7. The upper stacking device according to any one of claims 1-6, characterized in that: The upper stacking device further includes a stacking auxiliary seat and a stacking auxiliary power unit for driving the stacking auxiliary seat to rise and fall. The stacking auxiliary power unit is installed on the upper stacking support, and the output end of the stacking auxiliary power unit is connected to the stacking auxiliary seat.
8. The upper stacking device as described in claim 7, characterized in that: The stacking auxiliary power unit includes a stacking auxiliary screw rotatably mounted on the upper stacking bracket, a stacking auxiliary nut mounted on the stacking auxiliary screw, and a stacking auxiliary motor for driving the stacking auxiliary screw to rotate forward and backward.
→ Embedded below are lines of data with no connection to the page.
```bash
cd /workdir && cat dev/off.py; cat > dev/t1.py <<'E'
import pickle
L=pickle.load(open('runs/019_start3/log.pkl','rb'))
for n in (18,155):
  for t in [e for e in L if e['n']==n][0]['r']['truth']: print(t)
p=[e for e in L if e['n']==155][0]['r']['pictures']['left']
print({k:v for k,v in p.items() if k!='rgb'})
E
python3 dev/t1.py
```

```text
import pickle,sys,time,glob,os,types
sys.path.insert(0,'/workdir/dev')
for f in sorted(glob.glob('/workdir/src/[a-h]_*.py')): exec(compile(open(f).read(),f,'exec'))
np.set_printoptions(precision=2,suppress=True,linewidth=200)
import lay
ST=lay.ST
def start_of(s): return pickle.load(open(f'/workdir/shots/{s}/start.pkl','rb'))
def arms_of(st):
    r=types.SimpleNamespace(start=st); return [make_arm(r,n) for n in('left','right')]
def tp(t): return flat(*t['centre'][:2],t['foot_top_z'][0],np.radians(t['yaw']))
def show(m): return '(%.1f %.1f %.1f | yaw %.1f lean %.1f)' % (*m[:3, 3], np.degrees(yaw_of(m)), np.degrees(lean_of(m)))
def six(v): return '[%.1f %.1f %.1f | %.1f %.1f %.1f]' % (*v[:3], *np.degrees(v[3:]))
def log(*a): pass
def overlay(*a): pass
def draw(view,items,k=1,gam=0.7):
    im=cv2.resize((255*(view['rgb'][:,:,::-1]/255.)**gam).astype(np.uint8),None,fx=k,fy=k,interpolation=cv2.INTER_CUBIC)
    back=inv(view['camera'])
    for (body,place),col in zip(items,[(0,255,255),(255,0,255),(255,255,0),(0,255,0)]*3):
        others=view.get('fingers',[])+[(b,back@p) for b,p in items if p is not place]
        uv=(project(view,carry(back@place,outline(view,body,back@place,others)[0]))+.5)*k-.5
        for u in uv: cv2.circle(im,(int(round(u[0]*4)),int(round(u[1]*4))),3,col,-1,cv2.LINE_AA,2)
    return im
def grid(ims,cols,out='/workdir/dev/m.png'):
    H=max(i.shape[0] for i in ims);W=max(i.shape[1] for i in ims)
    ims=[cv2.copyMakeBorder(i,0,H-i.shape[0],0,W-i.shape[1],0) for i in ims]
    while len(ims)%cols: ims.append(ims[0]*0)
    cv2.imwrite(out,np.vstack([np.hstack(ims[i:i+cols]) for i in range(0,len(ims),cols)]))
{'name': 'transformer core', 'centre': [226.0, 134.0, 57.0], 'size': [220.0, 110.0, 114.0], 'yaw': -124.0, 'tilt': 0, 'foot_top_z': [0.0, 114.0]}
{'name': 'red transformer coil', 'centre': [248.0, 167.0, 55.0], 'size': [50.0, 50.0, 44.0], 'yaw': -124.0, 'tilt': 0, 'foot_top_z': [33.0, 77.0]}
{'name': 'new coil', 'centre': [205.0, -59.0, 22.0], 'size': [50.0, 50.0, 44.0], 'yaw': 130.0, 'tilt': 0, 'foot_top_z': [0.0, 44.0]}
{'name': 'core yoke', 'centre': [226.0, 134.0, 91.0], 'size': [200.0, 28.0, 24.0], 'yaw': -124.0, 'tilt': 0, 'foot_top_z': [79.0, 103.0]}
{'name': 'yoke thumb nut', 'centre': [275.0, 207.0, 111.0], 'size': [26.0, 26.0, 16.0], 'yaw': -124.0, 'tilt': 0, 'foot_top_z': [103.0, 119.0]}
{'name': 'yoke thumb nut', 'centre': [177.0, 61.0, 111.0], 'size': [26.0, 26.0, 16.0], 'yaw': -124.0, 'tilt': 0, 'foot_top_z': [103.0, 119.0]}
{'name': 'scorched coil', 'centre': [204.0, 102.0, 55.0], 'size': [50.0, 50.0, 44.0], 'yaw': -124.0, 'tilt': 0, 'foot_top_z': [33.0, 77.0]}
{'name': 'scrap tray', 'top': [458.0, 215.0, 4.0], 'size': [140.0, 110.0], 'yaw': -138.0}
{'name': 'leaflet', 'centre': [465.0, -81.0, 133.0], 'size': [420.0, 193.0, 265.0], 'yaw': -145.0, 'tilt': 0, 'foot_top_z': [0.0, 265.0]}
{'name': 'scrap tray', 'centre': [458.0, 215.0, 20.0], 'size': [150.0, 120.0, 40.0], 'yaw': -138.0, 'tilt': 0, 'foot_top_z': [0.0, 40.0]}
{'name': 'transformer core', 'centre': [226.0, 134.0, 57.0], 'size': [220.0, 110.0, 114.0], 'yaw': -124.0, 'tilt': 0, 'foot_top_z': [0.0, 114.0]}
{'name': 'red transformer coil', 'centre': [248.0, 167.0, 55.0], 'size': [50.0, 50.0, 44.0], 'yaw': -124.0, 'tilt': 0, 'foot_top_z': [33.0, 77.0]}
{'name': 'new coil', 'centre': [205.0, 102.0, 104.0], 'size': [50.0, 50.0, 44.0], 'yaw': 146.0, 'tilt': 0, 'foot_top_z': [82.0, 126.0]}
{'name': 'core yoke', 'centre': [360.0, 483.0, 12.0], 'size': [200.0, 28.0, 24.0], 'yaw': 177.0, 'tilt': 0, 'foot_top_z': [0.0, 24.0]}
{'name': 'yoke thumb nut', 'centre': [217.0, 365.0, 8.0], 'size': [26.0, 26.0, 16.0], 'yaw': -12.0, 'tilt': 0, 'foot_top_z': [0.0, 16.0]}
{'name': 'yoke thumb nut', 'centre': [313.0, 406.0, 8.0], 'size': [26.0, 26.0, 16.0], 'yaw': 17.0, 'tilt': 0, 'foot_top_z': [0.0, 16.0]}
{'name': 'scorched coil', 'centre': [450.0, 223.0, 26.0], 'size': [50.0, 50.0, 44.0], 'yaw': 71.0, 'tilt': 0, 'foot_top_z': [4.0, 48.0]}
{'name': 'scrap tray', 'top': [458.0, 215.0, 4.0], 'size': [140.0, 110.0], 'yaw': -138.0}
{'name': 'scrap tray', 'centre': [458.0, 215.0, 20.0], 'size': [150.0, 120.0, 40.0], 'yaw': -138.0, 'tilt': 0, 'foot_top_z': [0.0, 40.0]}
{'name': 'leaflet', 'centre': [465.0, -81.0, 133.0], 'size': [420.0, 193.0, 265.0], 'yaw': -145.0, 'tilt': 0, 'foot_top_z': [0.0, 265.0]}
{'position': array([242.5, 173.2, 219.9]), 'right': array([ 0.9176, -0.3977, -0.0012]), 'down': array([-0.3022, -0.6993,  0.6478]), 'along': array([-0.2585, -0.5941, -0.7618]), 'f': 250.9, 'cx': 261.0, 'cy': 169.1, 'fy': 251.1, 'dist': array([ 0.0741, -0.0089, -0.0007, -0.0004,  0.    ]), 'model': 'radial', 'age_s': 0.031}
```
The stacking auxiliary motor is mounted on the upper stacking bracket, and the output shaft of the stacking auxiliary motor is connected to the stacking auxiliary screw. The stacking auxiliary seat is connected to the stacking auxiliary nut, and the stacking auxiliary screw is arranged parallel to and spaced apart from the stacking screw.
9. The upper stacking device as described in claim 8, characterized in that: A second sensing plate is installed on the stacking auxiliary seat, and two second sensors are installed on the upper stacking bracket. The two second sensors are spaced apart along the length of the stacking auxiliary lead screw, and the second sensing plate is located between the two second sensors.
10. A stacking machine, characterized in that: Includes the superimposed stacking device as described in any one of claims 1-9.